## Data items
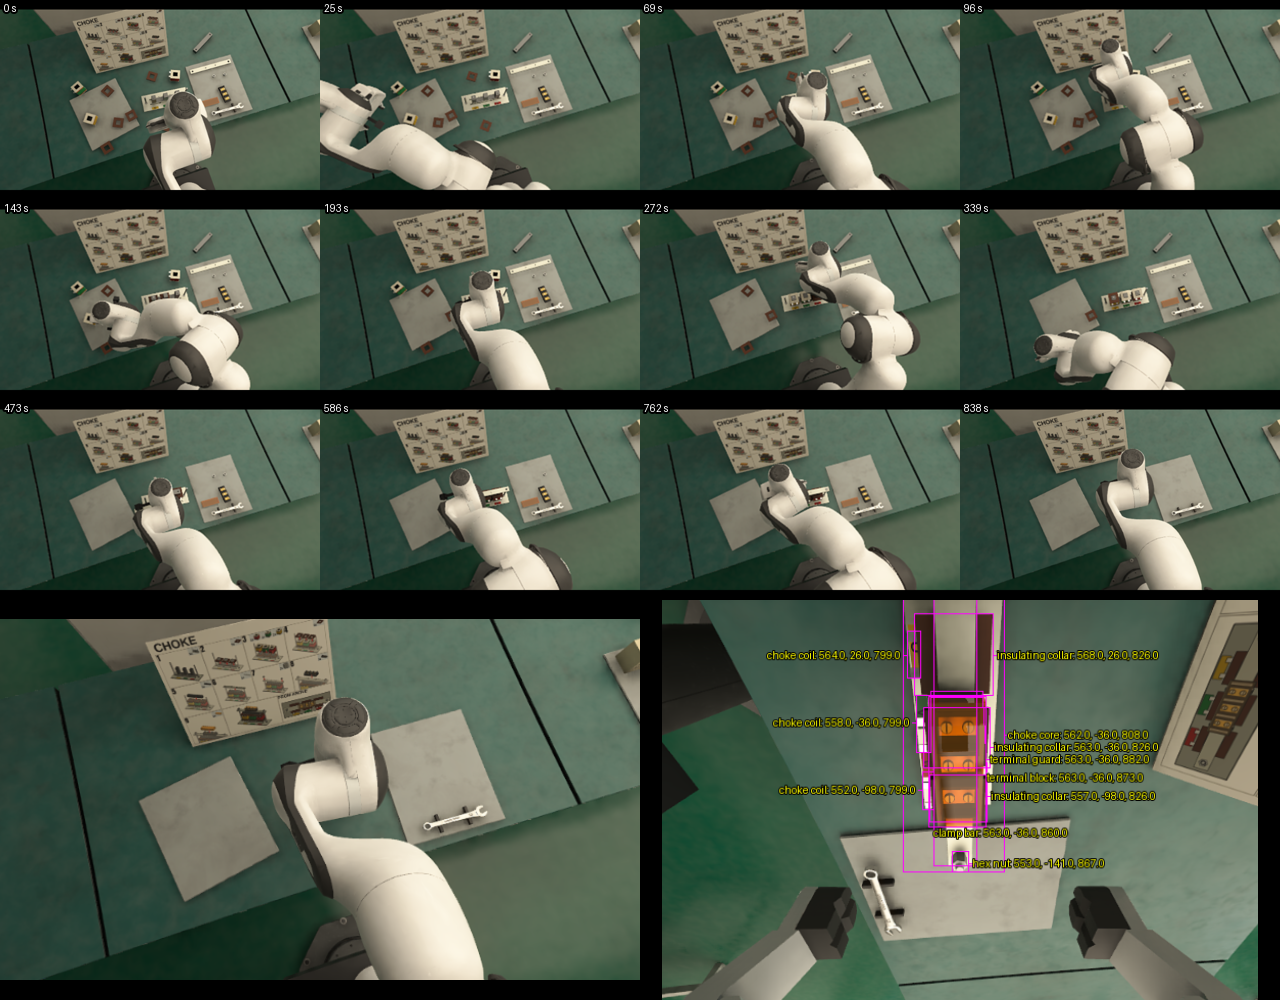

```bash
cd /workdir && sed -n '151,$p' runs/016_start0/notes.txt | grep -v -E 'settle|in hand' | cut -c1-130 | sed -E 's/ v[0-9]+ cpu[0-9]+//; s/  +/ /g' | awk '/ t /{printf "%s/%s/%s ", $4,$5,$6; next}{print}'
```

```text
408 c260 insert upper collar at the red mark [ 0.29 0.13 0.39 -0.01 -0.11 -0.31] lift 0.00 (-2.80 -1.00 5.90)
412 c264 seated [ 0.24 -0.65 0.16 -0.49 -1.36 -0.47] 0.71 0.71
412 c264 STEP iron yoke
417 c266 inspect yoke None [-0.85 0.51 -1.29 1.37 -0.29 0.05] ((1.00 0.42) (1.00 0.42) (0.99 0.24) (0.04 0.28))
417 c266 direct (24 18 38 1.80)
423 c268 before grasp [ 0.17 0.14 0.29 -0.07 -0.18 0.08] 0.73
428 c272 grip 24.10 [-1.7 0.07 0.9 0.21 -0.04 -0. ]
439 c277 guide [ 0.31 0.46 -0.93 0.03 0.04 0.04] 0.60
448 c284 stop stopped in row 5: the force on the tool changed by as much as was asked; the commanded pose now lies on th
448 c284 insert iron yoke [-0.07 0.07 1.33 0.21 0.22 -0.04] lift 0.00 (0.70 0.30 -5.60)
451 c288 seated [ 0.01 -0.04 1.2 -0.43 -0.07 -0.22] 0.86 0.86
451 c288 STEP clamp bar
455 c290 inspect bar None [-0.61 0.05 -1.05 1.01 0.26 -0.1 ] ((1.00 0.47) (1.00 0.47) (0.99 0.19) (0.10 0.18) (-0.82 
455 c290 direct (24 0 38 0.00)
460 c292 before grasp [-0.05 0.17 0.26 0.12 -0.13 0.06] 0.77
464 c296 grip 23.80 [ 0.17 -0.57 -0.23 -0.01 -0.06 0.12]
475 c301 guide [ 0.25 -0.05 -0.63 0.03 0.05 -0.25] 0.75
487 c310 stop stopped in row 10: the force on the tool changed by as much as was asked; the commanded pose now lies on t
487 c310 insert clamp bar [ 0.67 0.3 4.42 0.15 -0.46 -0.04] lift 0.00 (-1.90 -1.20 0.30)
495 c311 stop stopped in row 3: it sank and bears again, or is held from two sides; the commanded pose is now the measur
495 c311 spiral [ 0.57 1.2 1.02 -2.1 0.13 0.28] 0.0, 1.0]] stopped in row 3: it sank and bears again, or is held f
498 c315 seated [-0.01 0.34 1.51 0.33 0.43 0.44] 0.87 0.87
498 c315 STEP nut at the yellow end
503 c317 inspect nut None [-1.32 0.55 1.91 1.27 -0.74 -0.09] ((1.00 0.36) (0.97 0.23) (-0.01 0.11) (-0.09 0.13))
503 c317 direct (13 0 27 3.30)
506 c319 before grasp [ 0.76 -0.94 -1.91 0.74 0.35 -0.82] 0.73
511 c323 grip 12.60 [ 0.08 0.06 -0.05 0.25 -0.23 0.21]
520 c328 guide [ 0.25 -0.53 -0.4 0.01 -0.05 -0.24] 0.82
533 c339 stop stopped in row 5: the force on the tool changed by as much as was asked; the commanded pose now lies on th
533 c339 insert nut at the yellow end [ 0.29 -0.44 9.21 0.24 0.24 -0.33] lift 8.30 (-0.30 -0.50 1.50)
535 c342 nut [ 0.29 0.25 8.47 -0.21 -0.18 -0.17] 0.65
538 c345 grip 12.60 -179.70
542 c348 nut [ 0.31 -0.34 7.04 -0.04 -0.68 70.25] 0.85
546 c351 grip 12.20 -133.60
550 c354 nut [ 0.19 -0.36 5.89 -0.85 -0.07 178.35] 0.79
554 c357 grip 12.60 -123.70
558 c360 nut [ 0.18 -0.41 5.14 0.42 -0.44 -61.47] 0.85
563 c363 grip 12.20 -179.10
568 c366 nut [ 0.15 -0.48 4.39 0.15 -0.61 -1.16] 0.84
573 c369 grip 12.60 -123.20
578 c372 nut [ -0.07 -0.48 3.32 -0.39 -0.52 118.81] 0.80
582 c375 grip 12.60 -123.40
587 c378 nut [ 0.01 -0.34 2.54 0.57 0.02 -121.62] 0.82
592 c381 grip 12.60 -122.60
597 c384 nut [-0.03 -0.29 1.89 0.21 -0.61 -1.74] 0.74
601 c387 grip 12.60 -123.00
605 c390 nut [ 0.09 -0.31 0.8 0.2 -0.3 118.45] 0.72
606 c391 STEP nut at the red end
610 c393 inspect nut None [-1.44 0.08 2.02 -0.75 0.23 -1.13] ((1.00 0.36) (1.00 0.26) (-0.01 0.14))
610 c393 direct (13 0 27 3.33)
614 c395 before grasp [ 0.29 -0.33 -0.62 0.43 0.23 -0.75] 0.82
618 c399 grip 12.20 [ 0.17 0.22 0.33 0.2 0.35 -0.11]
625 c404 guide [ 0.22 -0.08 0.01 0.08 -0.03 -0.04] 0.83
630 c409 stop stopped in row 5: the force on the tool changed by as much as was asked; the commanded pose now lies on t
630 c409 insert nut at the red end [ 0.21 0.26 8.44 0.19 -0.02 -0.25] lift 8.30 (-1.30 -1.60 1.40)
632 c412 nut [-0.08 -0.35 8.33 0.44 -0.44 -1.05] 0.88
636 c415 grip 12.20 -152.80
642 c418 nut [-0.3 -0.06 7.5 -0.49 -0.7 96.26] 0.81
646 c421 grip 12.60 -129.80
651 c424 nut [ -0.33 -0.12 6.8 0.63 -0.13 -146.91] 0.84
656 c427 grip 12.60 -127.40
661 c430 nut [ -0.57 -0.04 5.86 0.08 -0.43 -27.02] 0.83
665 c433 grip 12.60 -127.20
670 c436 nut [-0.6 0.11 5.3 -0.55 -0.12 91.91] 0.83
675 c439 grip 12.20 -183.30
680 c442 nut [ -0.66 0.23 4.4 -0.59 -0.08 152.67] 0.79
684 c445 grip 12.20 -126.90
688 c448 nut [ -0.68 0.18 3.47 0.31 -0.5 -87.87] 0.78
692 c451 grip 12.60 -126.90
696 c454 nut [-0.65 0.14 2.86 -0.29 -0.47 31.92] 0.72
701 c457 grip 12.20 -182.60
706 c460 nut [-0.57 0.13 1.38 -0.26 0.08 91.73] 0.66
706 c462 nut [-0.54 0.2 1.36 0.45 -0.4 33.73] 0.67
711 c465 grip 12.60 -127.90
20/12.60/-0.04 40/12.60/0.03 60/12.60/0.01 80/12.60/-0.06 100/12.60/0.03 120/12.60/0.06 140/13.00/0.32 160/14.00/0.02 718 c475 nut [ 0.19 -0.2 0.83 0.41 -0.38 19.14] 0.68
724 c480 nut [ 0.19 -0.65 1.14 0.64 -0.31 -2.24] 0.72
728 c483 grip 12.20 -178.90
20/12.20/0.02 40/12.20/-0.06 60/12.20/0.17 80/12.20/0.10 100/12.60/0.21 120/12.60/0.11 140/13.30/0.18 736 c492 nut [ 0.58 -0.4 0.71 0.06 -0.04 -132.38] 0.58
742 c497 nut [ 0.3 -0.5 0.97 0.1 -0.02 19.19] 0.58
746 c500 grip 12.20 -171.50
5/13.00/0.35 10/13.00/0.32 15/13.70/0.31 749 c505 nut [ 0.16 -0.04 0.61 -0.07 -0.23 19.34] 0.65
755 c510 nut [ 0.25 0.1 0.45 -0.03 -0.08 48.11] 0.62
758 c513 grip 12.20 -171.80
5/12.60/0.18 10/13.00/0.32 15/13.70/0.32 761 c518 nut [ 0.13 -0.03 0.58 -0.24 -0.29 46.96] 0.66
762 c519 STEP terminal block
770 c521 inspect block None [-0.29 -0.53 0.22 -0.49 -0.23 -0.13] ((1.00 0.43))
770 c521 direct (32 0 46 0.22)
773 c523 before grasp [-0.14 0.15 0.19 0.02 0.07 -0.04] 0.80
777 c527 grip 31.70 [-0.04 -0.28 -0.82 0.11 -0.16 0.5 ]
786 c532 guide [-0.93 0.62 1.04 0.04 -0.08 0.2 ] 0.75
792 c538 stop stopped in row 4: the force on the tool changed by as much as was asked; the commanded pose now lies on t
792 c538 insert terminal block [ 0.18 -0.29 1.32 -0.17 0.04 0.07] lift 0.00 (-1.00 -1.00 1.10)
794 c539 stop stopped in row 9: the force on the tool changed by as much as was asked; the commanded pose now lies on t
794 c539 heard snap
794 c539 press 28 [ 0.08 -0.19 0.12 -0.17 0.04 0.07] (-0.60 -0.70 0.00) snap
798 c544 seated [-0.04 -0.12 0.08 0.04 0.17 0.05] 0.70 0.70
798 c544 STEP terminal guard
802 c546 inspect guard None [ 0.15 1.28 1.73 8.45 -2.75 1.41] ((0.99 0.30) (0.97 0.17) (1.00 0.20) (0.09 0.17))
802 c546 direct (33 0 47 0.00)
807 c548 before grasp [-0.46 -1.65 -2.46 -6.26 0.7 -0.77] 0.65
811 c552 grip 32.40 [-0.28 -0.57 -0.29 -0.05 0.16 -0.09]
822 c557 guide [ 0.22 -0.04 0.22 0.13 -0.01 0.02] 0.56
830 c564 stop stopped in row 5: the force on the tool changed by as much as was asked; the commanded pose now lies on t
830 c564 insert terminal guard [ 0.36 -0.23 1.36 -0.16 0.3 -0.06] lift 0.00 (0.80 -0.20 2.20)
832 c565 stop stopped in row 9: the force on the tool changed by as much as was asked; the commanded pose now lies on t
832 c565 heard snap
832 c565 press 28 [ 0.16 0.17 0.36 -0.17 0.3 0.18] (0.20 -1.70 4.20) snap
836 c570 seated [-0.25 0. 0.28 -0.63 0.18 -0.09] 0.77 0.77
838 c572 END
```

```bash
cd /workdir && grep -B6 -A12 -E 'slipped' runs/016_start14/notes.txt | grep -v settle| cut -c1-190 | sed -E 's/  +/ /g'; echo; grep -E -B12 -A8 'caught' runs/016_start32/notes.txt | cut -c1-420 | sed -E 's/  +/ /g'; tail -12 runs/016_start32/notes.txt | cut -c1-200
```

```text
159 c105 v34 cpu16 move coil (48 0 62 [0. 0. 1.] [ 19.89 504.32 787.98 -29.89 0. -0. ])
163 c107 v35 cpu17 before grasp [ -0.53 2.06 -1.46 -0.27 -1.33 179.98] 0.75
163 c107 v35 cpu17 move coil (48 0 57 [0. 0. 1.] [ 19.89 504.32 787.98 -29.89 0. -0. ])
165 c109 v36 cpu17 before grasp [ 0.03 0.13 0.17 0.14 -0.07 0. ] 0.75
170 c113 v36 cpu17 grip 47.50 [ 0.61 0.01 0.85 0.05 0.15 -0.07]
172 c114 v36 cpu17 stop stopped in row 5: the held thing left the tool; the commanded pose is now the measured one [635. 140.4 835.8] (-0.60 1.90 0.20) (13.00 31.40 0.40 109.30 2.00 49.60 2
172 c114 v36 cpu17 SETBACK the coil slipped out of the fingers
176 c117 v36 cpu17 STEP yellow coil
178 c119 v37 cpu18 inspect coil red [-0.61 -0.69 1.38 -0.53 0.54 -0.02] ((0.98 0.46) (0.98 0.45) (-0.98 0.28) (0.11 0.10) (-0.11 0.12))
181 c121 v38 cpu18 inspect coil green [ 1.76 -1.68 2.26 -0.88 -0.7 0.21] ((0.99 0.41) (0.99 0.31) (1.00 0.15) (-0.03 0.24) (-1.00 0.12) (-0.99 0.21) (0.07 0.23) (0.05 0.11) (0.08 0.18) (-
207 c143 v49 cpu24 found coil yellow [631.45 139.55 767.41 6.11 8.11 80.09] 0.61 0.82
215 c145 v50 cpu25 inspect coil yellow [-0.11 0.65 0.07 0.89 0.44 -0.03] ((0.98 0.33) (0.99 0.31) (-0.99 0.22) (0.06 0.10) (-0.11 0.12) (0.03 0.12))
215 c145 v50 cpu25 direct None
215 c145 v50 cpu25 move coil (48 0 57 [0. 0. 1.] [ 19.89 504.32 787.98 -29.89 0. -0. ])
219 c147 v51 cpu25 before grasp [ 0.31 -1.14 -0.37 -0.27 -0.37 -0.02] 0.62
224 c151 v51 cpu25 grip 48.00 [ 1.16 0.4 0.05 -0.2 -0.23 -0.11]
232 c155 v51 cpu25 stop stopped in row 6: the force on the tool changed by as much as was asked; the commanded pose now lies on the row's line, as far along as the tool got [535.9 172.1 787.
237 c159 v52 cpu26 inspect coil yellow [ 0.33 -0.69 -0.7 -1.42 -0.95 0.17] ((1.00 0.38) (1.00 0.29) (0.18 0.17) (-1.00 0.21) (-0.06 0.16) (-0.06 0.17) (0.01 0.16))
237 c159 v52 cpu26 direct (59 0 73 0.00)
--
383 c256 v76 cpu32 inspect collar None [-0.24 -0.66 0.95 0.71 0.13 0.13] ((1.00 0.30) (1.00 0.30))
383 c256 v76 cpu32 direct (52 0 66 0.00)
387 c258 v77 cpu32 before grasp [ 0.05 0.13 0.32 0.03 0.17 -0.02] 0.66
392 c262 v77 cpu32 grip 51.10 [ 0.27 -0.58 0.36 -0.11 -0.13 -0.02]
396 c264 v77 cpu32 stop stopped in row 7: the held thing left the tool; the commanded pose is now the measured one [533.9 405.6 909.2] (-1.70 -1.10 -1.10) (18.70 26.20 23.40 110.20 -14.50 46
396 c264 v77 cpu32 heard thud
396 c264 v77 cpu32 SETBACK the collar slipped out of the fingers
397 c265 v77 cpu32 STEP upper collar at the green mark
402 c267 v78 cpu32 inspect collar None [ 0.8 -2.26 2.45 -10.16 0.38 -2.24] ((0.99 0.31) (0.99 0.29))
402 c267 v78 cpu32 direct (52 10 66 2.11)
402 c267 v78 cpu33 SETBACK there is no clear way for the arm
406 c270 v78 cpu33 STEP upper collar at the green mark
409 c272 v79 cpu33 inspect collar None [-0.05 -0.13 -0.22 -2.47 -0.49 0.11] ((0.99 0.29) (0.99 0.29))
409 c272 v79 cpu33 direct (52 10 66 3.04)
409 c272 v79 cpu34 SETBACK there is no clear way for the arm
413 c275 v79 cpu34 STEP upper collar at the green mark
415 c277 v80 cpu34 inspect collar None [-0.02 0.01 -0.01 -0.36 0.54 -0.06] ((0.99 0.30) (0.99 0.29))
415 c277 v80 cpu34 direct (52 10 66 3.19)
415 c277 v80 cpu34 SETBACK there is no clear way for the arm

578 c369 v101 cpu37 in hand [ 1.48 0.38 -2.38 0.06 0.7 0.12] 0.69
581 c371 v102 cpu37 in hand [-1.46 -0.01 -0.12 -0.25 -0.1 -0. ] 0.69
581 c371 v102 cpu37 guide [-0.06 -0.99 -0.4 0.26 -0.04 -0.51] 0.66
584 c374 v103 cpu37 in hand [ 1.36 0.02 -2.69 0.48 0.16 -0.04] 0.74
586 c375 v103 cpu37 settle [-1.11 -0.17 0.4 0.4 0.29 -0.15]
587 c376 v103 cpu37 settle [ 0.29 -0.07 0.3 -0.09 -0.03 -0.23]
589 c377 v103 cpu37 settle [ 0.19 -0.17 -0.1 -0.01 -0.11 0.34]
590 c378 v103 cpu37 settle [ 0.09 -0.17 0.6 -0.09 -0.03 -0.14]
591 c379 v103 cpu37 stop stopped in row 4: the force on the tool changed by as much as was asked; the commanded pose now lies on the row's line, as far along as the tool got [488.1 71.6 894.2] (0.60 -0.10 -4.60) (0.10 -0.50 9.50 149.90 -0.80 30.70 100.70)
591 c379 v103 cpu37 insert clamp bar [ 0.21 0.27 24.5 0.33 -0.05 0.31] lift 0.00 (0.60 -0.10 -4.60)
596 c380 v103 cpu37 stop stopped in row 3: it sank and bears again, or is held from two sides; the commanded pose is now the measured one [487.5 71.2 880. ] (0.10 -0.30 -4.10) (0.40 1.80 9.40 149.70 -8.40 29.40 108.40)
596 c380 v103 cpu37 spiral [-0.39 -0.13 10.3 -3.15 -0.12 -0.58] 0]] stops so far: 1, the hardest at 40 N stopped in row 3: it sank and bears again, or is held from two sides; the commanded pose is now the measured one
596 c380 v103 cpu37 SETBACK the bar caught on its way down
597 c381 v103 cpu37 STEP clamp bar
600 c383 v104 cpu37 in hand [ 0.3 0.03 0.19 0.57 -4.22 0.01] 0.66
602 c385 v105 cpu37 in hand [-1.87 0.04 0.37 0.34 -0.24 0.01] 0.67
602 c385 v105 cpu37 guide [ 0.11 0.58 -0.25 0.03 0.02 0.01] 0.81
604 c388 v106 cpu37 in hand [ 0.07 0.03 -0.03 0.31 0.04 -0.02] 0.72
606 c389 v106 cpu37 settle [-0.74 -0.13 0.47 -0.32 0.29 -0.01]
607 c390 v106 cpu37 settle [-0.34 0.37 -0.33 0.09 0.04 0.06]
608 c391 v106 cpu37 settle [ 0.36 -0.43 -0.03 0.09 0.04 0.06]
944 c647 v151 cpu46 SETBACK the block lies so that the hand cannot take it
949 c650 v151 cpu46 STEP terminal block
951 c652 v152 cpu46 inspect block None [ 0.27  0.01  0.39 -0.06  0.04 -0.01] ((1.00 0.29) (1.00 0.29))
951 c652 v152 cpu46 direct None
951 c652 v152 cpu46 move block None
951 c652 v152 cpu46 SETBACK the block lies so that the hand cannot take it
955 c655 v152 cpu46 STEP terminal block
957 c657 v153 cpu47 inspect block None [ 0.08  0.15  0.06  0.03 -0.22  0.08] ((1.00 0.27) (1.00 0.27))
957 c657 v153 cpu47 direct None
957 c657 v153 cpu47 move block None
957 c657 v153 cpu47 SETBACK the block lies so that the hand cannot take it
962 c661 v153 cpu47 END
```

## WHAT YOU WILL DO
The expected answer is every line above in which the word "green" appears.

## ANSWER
181 c121 v38 cpu18 inspect coil green [ 1.76 -1.68 2.26 -0.88 -0.7 0.21] ((0.99 0.41) (0.99 0.31) (1.00 0.15) (-0.03 0.24) (-1.00 0.12) (-0.99 0.21) (0.07 0.23) (0.05 0.11) (0.08 0.18) (-
397 c265 v77 cpu32 STEP upper collar at the green mark
406 c270 v78 cpu33 STEP upper collar at the green mark
413 c275 v79 cpu34 STEP upper collar at the green mark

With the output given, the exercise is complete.